- Capture of Fidenae (435 BC): Part of Rome's early Italian campaigns
| Date | 435 BC |
| Location | Fidenae, about 8 km north of Rome |
| Result | Roman victory |

Belligerents
- Roman Republic: Fidenae

Commanders and leaders
- Quintus Servilius Priscus Structus Fidenas Postumus Aebutius Helva Cornicen: Unknown

= Capture of Fidenae (435 BC) =

Battle between the Fidenates and Rome

The Capture of Fidenae was a battle fought in 435 BC between the Fidenates and the Roman Republic under dictator Quintus Servilius Priscus Structus Fidenas.

== Background ==
Following an incident earlier in 435 BC in which Fidenates entered Roman territory and ravaged it, Priscus was appointed dictator for the year by the Senate. Priscus chose former consul Postumus Aebutius Helva Cornicen to join him as his magister equitum.

==Battle==
Priscus ordered that all men strong enough to bear arms were to muster at the Porta Collina. From there they marched north in the direction of Fidenae. They first engaged the Fidenates past Fidenae near Nomentum, and the Fidenates were driven southwards back into Fidenae. Priscus built circumvallation around the town. Because of the town's elevation and its bountiful resources and supplies, Priscus decided not to lay siege or charge into the city. He instead decided to exploit the natural fortifications on the opposite side of town in order to enter it.

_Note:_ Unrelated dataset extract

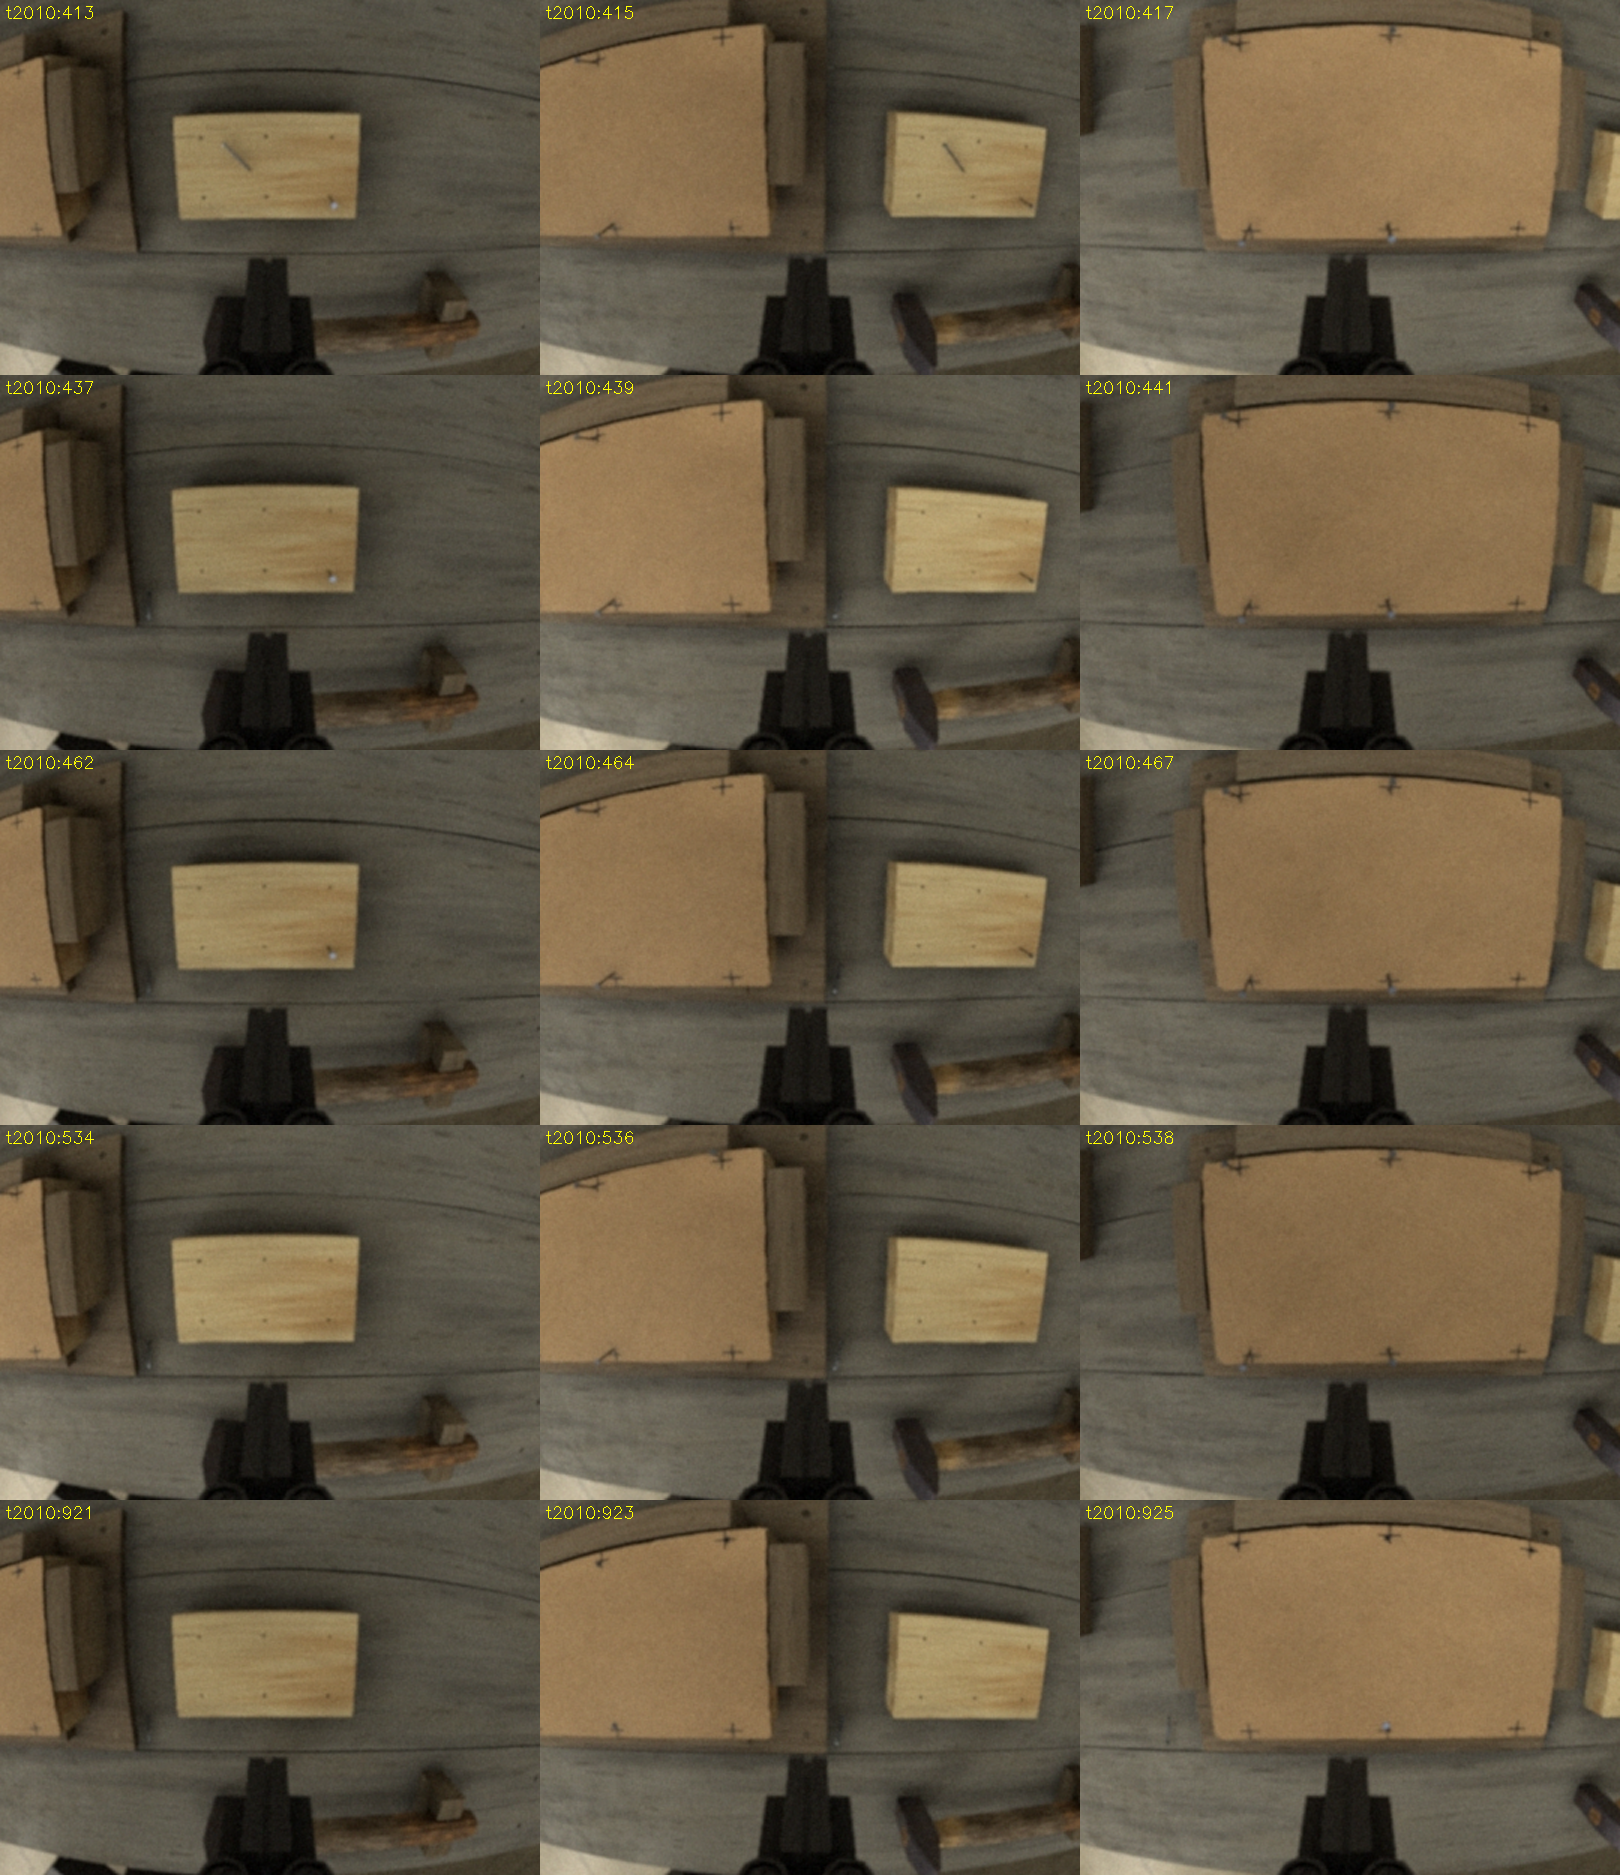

He divided his army in such a way that certain groups would be able to constantly attack the walls of the town while another would be able to work on tunnelling through the hill. When the hill was finally tunnelled through, the Romans entered the town, taking the Fidenates, who had been preoccupied with the attackers at the walls, by surprise.

==Aftermath==
Priscus was given the cognomen "Fidenas" because of his victory.